Class of Australian 2-6-0 locomotives

The Z24 class (formerly B55 class) is a two-cylinder, non-condensing, saturated 2-6-0 ‘ Mogul‘ type steam engine built by Dübs & Company for the New South Wales Government Railways of Australia.

==Order==
Following the success of the B205 class, in 1889 the New South Wales Government Railways ordered an additional 25 locomotives of a basically similar design from Dübs & Company. These locomotives had a deeper firebox, steel cab and weighed an extra nine tonnes. They were pooled with the B205 class in general working. The first locomotive entered traffic on 10 March 1891 and all were in service by August that year.

==Operation==
They took a generally unobtrusive part in main line goods traffic until displaced by the D50/D53/D55 class locomotives. They then moved on to branch lines until displaced by the C30T class locomotives which arrived in the mid-1920s.

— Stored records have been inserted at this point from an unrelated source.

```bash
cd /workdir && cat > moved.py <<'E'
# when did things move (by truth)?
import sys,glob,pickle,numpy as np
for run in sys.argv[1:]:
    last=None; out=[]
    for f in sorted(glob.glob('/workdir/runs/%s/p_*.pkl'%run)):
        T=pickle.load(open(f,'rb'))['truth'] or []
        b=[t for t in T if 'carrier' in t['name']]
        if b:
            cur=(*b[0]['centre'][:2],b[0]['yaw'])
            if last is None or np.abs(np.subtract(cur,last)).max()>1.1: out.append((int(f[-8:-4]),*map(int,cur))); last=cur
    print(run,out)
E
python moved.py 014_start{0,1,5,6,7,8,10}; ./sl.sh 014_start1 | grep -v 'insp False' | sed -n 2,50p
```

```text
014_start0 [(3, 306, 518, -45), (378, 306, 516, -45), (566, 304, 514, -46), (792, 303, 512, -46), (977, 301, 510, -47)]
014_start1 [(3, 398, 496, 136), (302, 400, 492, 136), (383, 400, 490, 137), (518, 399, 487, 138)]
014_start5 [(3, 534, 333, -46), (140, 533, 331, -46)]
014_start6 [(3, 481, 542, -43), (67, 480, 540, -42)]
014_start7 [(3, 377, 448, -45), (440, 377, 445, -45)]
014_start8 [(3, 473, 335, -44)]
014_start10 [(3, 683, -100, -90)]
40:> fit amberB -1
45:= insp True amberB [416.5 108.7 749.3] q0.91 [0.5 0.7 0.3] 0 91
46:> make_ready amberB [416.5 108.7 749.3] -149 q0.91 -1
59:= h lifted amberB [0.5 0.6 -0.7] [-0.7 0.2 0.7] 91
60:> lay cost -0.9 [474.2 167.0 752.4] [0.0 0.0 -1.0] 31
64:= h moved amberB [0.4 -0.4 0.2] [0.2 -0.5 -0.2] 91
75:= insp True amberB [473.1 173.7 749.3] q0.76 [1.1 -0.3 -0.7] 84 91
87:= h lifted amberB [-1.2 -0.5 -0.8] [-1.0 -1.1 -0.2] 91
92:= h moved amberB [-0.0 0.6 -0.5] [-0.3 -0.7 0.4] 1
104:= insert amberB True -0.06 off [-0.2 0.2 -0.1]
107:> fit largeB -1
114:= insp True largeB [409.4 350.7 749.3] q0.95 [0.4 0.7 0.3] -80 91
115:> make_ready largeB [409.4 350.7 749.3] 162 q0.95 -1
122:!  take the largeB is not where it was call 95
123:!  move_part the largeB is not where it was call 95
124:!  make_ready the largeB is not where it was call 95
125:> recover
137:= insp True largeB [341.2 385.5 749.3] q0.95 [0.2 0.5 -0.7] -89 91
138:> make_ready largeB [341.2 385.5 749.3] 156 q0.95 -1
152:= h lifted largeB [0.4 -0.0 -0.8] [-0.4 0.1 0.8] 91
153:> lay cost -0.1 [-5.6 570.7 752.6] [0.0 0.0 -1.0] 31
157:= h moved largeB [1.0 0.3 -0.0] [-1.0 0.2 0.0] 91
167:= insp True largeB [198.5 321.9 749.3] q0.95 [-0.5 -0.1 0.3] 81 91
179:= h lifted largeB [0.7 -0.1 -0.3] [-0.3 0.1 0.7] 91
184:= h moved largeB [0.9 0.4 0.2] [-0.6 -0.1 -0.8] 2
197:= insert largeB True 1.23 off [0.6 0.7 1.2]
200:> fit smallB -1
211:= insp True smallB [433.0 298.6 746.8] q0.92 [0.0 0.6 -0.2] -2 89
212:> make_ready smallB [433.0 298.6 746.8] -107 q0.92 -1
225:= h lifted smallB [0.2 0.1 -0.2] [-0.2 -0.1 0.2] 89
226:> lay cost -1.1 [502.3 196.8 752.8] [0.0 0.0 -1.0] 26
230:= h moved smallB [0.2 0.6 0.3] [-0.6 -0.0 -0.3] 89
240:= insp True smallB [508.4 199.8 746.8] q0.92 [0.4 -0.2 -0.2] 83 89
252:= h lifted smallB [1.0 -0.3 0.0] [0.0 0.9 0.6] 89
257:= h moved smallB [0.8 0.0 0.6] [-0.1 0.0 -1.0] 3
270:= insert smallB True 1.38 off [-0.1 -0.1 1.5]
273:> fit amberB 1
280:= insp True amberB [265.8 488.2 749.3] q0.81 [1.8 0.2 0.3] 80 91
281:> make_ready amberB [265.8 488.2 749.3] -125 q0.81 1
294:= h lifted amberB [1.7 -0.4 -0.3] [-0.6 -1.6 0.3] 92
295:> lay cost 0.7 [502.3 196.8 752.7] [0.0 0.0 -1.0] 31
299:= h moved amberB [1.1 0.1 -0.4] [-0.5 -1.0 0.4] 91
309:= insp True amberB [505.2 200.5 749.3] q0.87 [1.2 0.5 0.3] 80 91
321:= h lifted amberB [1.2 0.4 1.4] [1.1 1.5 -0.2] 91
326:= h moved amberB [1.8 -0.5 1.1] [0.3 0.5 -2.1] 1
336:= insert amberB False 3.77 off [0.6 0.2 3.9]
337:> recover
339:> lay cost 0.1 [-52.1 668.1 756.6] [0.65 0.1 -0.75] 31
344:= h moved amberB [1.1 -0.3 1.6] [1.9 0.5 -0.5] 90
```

==Demise and preservation==
As boiler renewals became due between 1929 and 1960, their numbers were depleted through either scrapping or disposal. Representatives found their way on to the private lines of such organisations as Bunnerong Power Station, Nepean Sand & Gravel at North Richmond and Hunter Valley collieries.

The last locomotive withdrawn was 2413 in November 1960, following an enthusiast tour to Richmond. It joined 2408 and 2414 at Bunnerong Power Station until 1975.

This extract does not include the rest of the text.